The unit’s pre-war role was somewhat unclear. Colonel Lucas described its purpose as collecting funds from wealthy residents of Manila, protecting against American abuses, and carrying out various essential tasks. He emphasized that its goal was to ensure peace and security for native Filipinos in Manila, collecting only enough funds to sustain its operations.

On February 17, 1899, while en route to participate in an offensive, the regiment captured a certain Gregorio Martinez, who had informed the Americans of their activities. Fearing an imminent counterattack, the unit abandoned its mission and discarded their weapons. The eventual fate of Martinez is not documented.

The regiment's activities also included the abduction of Filipinos who were seen interacting with Americans, according to reports from a Filipino informant identified as "Pipi." However, the unit’s effectiveness diminished as Filipino forces were driven further from Manila and additional American reinforcements arrived.

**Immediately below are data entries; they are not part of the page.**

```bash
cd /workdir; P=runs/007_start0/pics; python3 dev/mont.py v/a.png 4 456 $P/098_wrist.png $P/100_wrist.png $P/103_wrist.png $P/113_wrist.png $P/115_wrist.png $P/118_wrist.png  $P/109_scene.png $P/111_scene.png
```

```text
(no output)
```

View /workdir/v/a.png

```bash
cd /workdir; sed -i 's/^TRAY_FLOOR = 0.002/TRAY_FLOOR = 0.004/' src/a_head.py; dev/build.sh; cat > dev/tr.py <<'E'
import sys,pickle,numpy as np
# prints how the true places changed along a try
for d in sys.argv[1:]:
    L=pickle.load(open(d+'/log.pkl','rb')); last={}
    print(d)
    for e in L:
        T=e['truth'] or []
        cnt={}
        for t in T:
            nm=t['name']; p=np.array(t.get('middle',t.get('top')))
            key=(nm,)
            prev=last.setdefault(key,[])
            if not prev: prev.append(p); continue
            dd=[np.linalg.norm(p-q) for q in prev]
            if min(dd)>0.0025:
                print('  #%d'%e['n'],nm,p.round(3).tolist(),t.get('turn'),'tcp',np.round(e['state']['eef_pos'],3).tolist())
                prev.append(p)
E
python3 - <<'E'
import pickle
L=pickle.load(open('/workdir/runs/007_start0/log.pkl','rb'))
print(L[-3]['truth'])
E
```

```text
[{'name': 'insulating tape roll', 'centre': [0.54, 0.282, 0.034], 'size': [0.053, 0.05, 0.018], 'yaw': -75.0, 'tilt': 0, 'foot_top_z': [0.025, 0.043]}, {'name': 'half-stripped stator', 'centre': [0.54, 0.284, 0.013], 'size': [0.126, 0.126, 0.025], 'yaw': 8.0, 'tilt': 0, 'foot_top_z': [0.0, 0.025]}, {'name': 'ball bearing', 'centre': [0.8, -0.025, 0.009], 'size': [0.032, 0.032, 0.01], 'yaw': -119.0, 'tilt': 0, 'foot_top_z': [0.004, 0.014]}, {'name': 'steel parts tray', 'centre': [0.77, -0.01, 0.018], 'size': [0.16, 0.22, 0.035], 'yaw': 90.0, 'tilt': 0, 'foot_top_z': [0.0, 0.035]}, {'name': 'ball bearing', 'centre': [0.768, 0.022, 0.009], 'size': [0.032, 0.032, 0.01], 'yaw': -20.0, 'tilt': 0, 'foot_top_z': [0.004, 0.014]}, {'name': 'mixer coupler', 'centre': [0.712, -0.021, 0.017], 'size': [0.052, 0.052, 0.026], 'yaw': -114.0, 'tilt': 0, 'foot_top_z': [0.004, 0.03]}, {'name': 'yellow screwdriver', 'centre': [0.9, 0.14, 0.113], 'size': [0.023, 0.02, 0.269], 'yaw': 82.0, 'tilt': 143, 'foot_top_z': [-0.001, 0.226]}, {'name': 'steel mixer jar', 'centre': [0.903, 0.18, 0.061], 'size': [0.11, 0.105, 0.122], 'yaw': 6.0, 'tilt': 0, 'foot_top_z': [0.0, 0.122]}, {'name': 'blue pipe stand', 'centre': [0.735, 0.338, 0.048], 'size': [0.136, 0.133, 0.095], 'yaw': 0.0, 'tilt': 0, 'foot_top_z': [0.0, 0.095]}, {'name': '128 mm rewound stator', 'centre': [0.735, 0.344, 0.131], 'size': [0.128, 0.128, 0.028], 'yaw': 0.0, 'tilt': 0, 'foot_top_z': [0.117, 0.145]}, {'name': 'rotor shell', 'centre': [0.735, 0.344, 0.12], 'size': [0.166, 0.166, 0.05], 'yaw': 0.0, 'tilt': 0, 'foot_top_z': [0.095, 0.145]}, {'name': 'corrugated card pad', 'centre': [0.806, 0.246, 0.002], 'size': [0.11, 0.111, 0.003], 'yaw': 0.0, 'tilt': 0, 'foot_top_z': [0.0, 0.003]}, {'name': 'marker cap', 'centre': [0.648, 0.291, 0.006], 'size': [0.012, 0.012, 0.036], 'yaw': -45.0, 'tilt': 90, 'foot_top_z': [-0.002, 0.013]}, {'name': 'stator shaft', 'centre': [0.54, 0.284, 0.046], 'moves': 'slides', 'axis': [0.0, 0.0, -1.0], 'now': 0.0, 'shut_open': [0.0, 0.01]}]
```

During the Second Battle of Caloocan, guerrilla fighters from the regiment infiltrated American lines disguised as women and attempted to set fire to San Fernando de Dilao, a suburb of Manila. While they managed to ignite some fires, the operation was quickly suppressed by American provost guards and hindered by a lack of coordination and local support.

==Organization==
Several units were formed between 1899 and 1901, namely:
- Guerilla de Voluntarios, an all-volunteer guerilla unit
- Guerilla Montada, a mounted guerilla unit
- Guerilla Navotas, a guerilla unit that operated in and around the town of Navotas
- Zona de Manila, a guerilla unit that operated within the city of Manila and participated in the Battle of Manila in 1899 and the Second Battle of Caloocan

==Bibliography==
- Taylor, John R. M. (1903). "Compilation of Philippine insurgent records"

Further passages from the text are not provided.